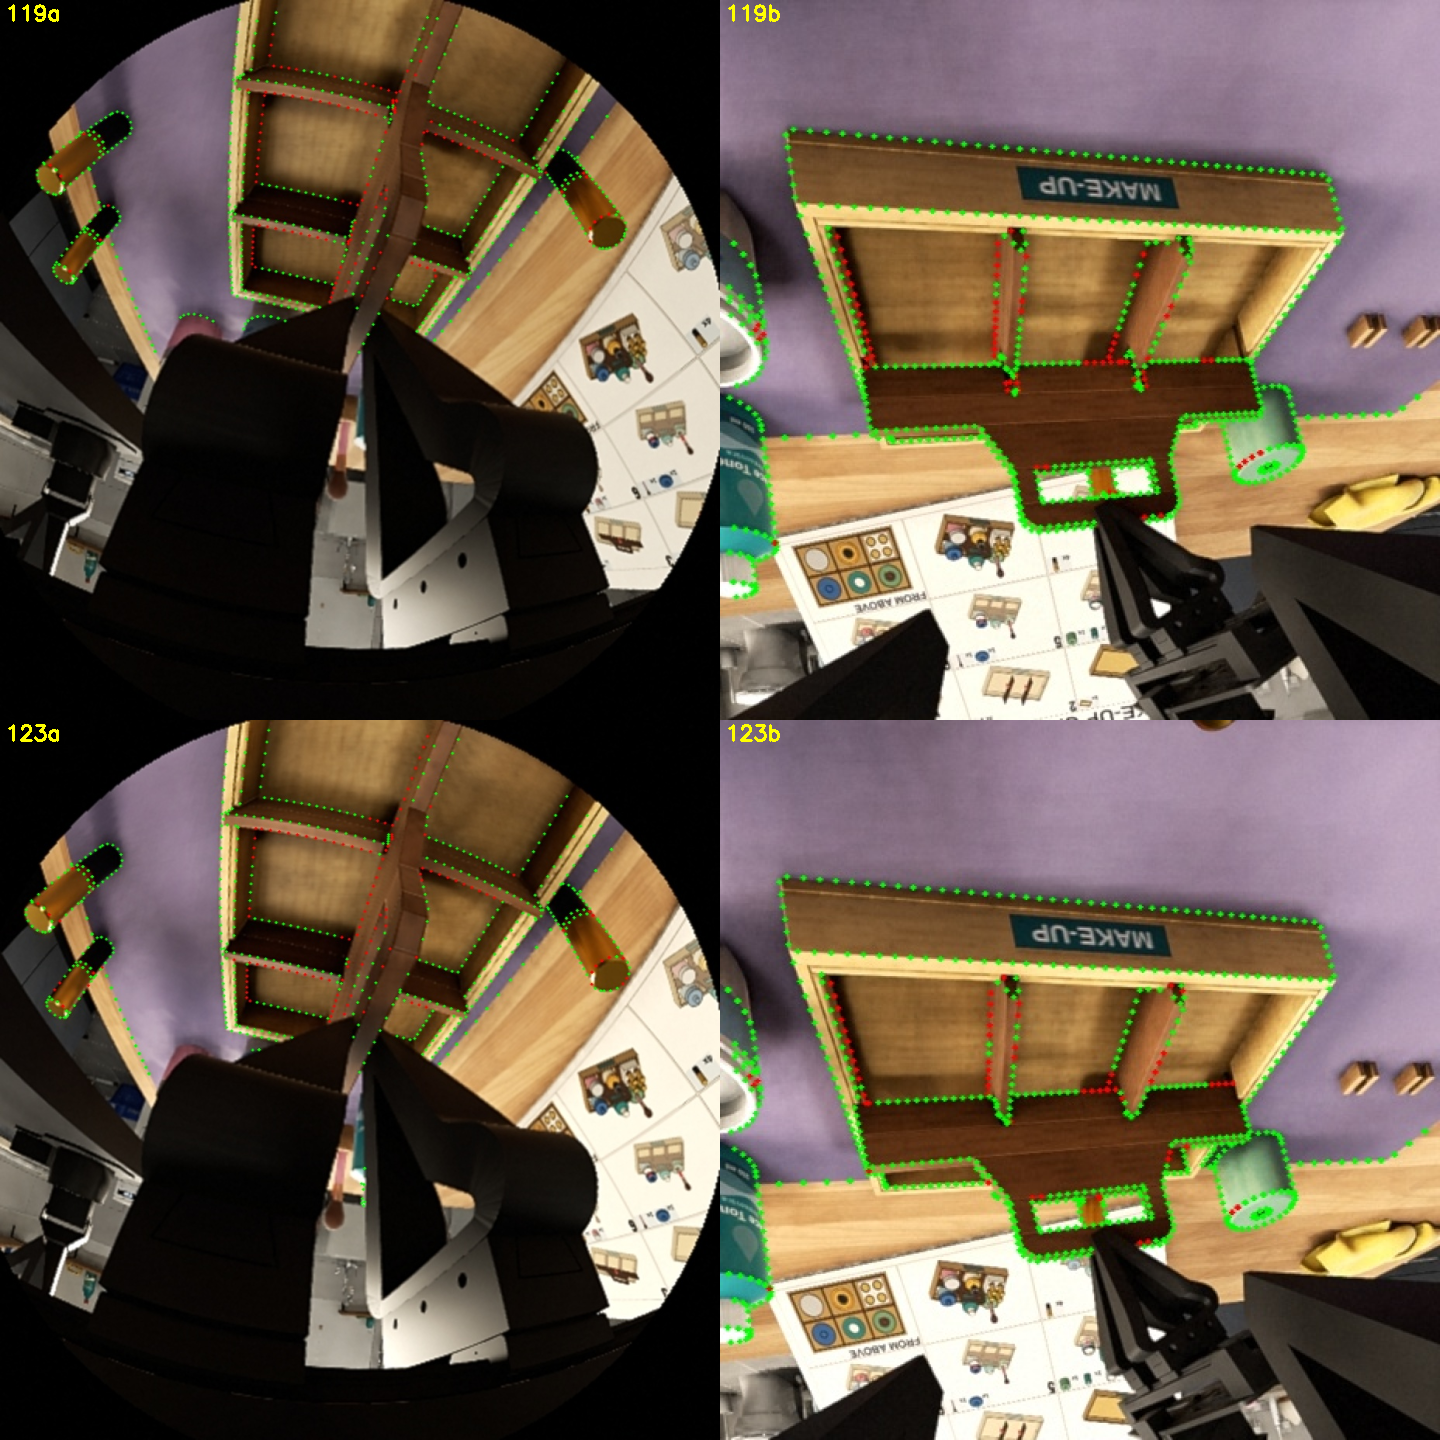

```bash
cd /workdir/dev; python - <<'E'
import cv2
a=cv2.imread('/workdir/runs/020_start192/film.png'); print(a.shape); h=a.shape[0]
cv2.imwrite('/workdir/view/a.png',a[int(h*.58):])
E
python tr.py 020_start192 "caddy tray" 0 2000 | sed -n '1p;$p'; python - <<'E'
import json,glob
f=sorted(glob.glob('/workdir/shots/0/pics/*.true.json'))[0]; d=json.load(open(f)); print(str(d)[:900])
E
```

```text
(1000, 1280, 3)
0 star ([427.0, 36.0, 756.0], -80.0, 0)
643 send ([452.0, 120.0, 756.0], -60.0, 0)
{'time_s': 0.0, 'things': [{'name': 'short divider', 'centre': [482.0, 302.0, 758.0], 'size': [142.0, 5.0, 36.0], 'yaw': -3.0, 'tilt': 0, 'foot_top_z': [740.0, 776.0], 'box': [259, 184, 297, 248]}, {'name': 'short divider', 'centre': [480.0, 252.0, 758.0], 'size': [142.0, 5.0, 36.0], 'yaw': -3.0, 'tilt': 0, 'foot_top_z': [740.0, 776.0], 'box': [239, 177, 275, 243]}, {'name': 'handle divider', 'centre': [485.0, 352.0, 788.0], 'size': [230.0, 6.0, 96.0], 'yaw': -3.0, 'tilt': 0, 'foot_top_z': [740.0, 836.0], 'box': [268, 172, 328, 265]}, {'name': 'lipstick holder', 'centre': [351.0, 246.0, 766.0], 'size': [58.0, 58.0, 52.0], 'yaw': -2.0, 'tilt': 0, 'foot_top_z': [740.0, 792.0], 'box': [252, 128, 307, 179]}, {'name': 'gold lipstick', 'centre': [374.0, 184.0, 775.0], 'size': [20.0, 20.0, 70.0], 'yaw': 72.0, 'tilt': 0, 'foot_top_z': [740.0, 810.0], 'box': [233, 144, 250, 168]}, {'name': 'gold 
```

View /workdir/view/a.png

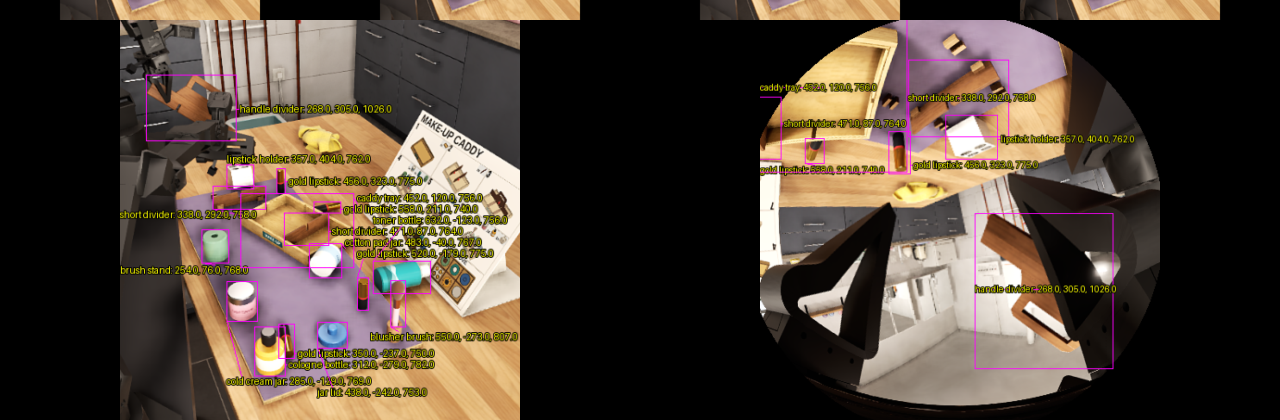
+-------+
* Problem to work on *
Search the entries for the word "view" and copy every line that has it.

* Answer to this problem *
cv2.imwrite('/workdir/view/a.png',a[int(h*.58):])
View /workdir/view/a.png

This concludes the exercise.